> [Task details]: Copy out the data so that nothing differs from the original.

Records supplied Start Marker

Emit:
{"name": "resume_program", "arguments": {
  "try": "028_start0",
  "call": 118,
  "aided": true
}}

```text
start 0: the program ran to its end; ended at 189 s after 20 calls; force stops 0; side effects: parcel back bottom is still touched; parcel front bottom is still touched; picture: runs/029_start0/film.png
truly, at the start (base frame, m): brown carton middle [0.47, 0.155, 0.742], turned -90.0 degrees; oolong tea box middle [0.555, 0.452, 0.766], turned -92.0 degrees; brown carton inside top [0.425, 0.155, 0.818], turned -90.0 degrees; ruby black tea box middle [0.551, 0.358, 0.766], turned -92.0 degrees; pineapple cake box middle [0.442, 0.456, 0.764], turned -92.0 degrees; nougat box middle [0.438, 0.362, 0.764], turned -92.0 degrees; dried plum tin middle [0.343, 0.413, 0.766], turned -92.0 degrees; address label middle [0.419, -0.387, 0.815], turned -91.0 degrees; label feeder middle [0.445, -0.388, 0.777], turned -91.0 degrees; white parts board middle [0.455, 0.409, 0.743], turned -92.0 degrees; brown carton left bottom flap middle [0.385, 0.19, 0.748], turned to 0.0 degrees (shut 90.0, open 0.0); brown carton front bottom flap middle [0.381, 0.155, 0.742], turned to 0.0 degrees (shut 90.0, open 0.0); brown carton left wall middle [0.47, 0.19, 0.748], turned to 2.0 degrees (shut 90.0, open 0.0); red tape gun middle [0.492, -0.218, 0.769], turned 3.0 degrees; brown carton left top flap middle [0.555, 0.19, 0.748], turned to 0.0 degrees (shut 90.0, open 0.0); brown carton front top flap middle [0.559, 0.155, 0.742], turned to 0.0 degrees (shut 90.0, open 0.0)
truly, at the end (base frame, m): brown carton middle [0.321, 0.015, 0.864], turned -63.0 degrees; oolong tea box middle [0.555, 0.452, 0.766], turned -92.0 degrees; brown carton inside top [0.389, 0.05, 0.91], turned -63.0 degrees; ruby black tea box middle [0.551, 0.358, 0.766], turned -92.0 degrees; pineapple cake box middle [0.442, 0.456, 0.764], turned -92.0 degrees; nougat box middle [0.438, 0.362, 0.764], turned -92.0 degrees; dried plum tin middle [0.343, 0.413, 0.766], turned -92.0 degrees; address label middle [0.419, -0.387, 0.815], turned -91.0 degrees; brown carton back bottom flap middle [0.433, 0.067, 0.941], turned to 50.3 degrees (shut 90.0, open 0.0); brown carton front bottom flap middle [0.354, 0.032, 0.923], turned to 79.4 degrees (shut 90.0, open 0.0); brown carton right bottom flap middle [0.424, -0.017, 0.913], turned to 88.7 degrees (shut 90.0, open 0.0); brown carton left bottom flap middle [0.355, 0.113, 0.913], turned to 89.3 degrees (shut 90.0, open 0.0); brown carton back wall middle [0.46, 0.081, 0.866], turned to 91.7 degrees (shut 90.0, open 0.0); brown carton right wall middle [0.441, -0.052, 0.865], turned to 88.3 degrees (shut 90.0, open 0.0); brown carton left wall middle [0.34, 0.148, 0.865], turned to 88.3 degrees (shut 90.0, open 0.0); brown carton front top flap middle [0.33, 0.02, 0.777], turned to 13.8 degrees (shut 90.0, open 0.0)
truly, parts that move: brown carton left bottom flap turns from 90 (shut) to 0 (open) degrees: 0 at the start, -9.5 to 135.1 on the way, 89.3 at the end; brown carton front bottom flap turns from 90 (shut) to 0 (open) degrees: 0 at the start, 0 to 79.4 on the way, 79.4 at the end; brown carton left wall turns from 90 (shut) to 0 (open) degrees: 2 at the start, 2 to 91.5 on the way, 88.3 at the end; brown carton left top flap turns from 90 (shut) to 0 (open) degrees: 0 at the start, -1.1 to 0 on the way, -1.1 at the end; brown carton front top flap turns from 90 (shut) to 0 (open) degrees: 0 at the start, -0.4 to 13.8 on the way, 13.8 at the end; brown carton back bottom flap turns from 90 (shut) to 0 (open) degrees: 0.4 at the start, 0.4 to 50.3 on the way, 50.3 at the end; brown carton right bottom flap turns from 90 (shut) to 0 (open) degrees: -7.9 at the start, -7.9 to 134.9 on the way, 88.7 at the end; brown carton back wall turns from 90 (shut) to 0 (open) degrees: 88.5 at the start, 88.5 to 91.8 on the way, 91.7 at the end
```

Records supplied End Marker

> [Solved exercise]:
Emit:
{"name": "resume_program", "arguments": {
  "try": "028_start0",
  "call": 118,
  "aided": true
}}

```text
start 0: the program ran to its end; ended at 189 s after 20 calls; force stops 0; side effects: parcel back bottom is still touched; parcel front bottom is still touched; picture: runs/029_start0/film.png
truly, at the start (base frame, m): brown carton middle [0.47, 0.155, 0.742], turned -90.0 degrees; oolong tea box middle [0.555, 0.452, 0.766], turned -92.0 degrees; brown carton inside top [0.425, 0.155, 0.818], turned -90.0 degrees; ruby black tea box middle [0.551, 0.358, 0.766], turned -92.0 degrees; pineapple cake box middle [0.442, 0.456, 0.764], turned -92.0 degrees; nougat box middle [0.438, 0.362, 0.764], turned -92.0 degrees; dried plum tin middle [0.343, 0.413, 0.766], turned -92.0 degrees; address label middle [0.419, -0.387, 0.815], turned -91.0 degrees; label feeder middle [0.445, -0.388, 0.777], turned -91.0 degrees; white parts board middle [0.455, 0.409, 0.743], turned -92.0 degrees; brown carton left bottom flap middle [0.385, 0.19, 0.748], turned to 0.0 degrees (shut 90.0, open 0.0); brown carton front bottom flap middle [0.381, 0.155, 0.742], turned to 0.0 degrees (shut 90.0, open 0.0); brown carton left wall middle [0.47, 0.19, 0.748], turned to 2.0 degrees (shut 90.0, open 0.0); red tape gun middle [0.492, -0.218, 0.769], turned 3.0 degrees; brown carton left top flap middle [0.555, 0.19, 0.748], turned to 0.0 degrees (shut 90.0, open 0.0); brown carton front top flap middle [0.559, 0.155, 0.742], turned to 0.0 degrees (shut 90.0, open 0.0)
truly, at the end (base frame, m): brown carton middle [0.321, 0.015, 0.864], turned -63.0 degrees; oolong tea box middle [0.555, 0.452, 0.766], turned -92.0 degrees; brown carton inside top [0.389, 0.05, 0.91], turned -63.0 degrees; ruby black tea box middle [0.551, 0.358, 0.766], turned -92.0 degrees; pineapple cake box middle [0.442, 0.456, 0.764], turned -92.0 degrees; nougat box middle [0.438, 0.362, 0.764], turned -92.0 degrees; dried plum tin middle [0.343, 0.413, 0.766], turned -92.0 degrees; address label middle [0.419, -0.387, 0.815], turned -91.0 degrees; brown carton back bottom flap middle [0.433, 0.067, 0.941], turned to 50.3 degrees (shut 90.0, open 0.0); brown carton front bottom flap middle [0.354, 0.032, 0.923], turned to 79.4 degrees (shut 90.0, open 0.0); brown carton right bottom flap middle [0.424, -0.017, 0.913], turned to 88.7 degrees (shut 90.0, open 0.0); brown carton left bottom flap middle [0.355, 0.113, 0.913], turned to 89.3 degrees (shut 90.0, open 0.0); brown carton back wall middle [0.46, 0.081, 0.866], turned to 91.7 degrees (shut 90.0, open 0.0); brown carton right wall middle [0.441, -0.052, 0.865], turned to 88.3 degrees (shut 90.0, open 0.0); brown carton left wall middle [0.34, 0.148, 0.865], turned to 88.3 degrees (shut 90.0, open 0.0); brown carton front top flap middle [0.33, 0.02, 0.777], turned to 13.8 degrees (shut 90.0, open 0.0)
truly, parts that move: brown carton left bottom flap turns from 90 (shut) to 0 (open) degrees: 0 at the start, -9.5 to 135.1 on the way, 89.3 at the end; brown carton front bottom flap turns from 90 (shut) to 0 (open) degrees: 0 at the start, 0 to 79.4 on the way, 79.4 at the end; brown carton left wall turns from 90 (shut) to 0 (open) degrees: 2 at the start, 2 to 91.5 on the way, 88.3 at the end; brown carton left top flap turns from 90 (shut) to 0 (open) degrees: 0 at the start, -1.1 to 0 on the way, -1.1 at the end; brown carton front top flap turns from 90 (shut) to 0 (open) degrees: 0 at the start, -0.4 to 13.8 on the way, 13.8 at the end; brown carton back bottom flap turns from 90 (shut) to 0 (open) degrees: 0.4 at the start, 0.4 to 50.3 on the way, 50.3 at the end; brown carton right bottom flap turns from 90 (shut) to 0 (open) degrees: -7.9 at the start, -7.9 to 134.9 on the way, 88.7 at the end; brown carton back wall turns from 90 (shut) to 0 (open) degrees: 88.5 at the start, 88.5 to 91.8 on the way, 91.7 at the end
```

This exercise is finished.